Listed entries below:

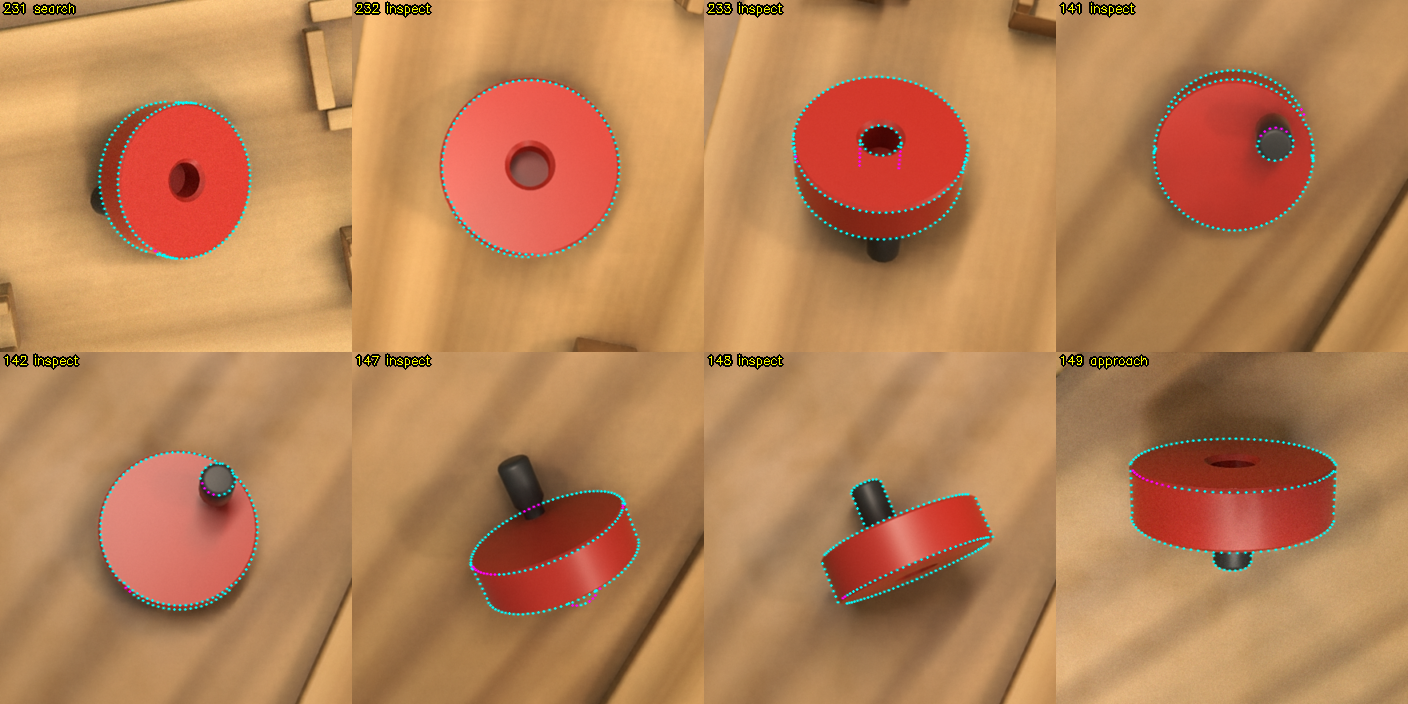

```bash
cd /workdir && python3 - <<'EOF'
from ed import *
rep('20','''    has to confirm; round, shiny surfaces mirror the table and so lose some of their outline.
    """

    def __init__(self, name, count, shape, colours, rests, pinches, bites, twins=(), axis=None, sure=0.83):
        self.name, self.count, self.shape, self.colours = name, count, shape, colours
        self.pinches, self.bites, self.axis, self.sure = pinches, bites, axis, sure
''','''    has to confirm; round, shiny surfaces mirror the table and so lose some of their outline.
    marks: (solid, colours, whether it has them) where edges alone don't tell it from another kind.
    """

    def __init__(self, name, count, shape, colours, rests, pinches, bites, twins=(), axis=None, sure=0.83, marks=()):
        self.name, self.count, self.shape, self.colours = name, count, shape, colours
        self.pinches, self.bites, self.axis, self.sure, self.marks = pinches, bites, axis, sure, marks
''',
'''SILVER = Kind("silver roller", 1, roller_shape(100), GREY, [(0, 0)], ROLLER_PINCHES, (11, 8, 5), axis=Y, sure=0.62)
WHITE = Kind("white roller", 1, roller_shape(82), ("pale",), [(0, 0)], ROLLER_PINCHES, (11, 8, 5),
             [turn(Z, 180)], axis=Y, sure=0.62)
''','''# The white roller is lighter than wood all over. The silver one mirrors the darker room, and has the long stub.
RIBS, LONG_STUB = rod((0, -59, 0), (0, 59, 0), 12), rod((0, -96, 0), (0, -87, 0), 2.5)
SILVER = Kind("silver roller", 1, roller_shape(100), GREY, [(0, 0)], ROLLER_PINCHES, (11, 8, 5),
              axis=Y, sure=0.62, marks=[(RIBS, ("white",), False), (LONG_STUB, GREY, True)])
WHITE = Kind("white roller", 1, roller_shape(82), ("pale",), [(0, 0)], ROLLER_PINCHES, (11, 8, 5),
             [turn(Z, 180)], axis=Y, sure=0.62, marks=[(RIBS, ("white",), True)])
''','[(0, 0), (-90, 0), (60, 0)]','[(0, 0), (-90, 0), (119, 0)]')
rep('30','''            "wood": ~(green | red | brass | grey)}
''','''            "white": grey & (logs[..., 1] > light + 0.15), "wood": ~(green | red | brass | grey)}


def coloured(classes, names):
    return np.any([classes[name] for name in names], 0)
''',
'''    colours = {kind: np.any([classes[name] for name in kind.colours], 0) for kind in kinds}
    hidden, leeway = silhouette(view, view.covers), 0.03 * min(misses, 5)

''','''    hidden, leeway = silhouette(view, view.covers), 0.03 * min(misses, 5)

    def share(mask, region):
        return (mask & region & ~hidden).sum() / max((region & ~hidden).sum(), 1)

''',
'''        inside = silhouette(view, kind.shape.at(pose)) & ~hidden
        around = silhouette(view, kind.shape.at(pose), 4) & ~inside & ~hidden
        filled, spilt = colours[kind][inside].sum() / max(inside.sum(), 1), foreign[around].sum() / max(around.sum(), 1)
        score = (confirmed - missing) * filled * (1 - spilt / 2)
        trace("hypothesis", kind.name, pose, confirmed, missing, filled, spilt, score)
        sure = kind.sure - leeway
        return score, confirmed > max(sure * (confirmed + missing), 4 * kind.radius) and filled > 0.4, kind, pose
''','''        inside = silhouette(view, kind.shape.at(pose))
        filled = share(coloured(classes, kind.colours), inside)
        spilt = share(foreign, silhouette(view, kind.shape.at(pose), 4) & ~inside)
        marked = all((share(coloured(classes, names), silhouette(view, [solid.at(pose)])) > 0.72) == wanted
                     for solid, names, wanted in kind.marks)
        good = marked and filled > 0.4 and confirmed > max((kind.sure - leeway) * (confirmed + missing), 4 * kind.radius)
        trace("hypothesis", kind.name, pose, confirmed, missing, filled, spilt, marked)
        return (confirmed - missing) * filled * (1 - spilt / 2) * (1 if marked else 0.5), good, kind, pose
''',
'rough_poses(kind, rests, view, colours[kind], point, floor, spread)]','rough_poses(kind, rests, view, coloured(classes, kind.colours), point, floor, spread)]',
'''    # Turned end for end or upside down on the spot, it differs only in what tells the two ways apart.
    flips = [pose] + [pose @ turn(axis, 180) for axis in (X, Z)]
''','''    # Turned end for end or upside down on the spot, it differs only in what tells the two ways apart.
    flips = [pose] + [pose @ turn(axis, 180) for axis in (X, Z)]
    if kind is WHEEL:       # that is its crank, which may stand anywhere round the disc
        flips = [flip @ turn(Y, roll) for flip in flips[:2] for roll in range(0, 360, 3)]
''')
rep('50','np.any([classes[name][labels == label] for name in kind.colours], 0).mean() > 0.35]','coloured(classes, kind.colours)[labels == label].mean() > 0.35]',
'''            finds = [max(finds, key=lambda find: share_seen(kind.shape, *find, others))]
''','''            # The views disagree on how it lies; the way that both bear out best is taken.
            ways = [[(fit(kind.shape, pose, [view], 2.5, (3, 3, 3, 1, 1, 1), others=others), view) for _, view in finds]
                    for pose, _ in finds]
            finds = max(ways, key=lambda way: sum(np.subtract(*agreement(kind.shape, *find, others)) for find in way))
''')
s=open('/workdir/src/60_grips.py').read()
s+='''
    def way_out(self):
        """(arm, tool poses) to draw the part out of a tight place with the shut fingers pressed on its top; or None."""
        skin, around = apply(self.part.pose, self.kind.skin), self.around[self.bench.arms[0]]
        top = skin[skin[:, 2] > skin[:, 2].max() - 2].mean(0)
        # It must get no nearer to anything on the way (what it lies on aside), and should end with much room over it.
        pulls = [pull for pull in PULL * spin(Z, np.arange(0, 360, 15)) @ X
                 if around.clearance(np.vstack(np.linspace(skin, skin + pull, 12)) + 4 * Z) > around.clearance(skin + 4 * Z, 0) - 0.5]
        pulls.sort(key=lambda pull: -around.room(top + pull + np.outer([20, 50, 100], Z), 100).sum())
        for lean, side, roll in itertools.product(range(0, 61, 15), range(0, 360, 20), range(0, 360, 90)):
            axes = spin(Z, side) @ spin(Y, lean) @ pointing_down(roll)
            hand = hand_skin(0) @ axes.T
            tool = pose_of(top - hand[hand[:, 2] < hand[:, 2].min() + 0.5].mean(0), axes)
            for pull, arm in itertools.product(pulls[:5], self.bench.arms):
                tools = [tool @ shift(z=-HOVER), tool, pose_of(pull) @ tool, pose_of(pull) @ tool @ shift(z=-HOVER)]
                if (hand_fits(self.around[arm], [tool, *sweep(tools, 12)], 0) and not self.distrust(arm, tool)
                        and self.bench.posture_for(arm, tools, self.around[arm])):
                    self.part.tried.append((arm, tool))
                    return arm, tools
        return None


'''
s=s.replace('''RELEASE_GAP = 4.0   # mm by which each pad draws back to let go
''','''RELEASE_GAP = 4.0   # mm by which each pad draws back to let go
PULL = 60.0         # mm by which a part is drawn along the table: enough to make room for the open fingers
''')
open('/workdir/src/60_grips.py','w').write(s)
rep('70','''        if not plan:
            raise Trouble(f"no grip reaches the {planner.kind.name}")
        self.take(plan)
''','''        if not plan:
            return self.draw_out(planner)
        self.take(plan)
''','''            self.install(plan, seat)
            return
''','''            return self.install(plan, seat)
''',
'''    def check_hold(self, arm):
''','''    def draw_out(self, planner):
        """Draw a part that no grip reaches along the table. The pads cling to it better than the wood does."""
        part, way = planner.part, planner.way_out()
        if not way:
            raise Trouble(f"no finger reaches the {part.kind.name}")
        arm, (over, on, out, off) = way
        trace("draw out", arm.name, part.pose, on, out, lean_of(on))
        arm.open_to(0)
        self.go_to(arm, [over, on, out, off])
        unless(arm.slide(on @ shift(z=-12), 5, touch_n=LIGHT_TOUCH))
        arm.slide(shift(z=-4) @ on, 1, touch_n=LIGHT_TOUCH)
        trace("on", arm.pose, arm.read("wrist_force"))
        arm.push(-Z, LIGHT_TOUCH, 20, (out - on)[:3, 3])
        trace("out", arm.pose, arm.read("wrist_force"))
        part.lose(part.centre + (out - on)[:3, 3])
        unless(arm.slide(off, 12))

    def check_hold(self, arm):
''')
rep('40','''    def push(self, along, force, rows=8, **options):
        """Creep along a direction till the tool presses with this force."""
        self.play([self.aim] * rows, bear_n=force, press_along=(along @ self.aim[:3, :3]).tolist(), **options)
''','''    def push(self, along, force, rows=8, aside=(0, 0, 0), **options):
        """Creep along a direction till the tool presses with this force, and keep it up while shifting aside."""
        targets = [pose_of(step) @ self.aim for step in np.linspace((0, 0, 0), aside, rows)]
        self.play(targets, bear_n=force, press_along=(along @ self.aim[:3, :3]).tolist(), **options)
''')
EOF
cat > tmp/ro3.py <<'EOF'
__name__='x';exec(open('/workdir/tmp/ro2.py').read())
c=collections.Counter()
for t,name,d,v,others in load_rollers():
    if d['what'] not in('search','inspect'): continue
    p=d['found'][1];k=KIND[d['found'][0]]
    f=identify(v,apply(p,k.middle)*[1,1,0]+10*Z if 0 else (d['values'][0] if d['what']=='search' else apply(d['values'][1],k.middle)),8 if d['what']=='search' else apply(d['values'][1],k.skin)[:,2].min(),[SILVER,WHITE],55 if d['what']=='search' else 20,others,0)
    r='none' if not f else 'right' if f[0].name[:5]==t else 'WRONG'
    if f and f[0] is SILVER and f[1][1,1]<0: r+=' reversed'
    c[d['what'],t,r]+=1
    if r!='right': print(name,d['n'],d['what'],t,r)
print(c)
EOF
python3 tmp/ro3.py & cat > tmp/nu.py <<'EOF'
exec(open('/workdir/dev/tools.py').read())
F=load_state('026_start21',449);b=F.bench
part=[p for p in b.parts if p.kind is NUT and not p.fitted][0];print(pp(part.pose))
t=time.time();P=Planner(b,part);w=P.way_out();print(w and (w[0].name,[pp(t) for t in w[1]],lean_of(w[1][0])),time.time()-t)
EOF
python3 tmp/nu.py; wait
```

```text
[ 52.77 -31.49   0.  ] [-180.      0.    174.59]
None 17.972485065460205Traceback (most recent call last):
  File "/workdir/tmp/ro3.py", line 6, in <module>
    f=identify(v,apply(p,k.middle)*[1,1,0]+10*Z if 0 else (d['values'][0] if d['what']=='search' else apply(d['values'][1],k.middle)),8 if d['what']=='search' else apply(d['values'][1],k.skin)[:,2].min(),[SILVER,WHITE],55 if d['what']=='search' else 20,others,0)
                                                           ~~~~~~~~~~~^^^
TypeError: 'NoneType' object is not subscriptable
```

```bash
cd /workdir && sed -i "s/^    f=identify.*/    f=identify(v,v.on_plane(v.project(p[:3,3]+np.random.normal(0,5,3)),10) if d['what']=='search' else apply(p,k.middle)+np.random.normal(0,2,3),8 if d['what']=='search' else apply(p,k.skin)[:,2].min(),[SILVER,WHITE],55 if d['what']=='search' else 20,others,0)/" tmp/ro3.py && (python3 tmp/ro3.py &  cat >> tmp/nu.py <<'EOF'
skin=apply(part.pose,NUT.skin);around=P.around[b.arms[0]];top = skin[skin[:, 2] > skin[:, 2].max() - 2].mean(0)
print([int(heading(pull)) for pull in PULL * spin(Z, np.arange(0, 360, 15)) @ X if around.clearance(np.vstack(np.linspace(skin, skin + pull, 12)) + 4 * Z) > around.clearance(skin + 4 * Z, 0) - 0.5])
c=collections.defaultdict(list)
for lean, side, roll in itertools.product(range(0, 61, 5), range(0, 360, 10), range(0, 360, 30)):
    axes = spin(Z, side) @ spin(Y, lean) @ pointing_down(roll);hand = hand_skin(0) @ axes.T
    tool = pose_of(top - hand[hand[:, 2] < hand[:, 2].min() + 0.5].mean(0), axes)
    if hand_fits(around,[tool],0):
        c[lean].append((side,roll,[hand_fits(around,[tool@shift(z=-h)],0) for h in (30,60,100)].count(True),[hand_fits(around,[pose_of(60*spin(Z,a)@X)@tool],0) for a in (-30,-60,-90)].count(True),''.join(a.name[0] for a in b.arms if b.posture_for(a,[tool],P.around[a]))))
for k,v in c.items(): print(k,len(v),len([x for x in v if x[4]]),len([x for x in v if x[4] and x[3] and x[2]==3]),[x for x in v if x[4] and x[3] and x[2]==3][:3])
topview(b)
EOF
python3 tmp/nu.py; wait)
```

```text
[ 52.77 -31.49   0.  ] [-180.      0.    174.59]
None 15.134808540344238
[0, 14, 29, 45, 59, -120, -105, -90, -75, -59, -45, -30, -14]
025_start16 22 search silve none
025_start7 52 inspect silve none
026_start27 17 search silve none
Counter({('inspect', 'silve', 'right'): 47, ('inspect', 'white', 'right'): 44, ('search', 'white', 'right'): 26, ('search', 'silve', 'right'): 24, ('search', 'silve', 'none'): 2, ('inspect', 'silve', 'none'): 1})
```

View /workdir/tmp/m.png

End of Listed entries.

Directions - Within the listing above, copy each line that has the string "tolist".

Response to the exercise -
        self.play([self.aim] * rows, bear_n=force, press_along=(along @ self.aim[:3, :3]).tolist(), **options)
        self.play(targets, bear_n=force, press_along=(along @ self.aim[:3, :3]).tolist(), **options)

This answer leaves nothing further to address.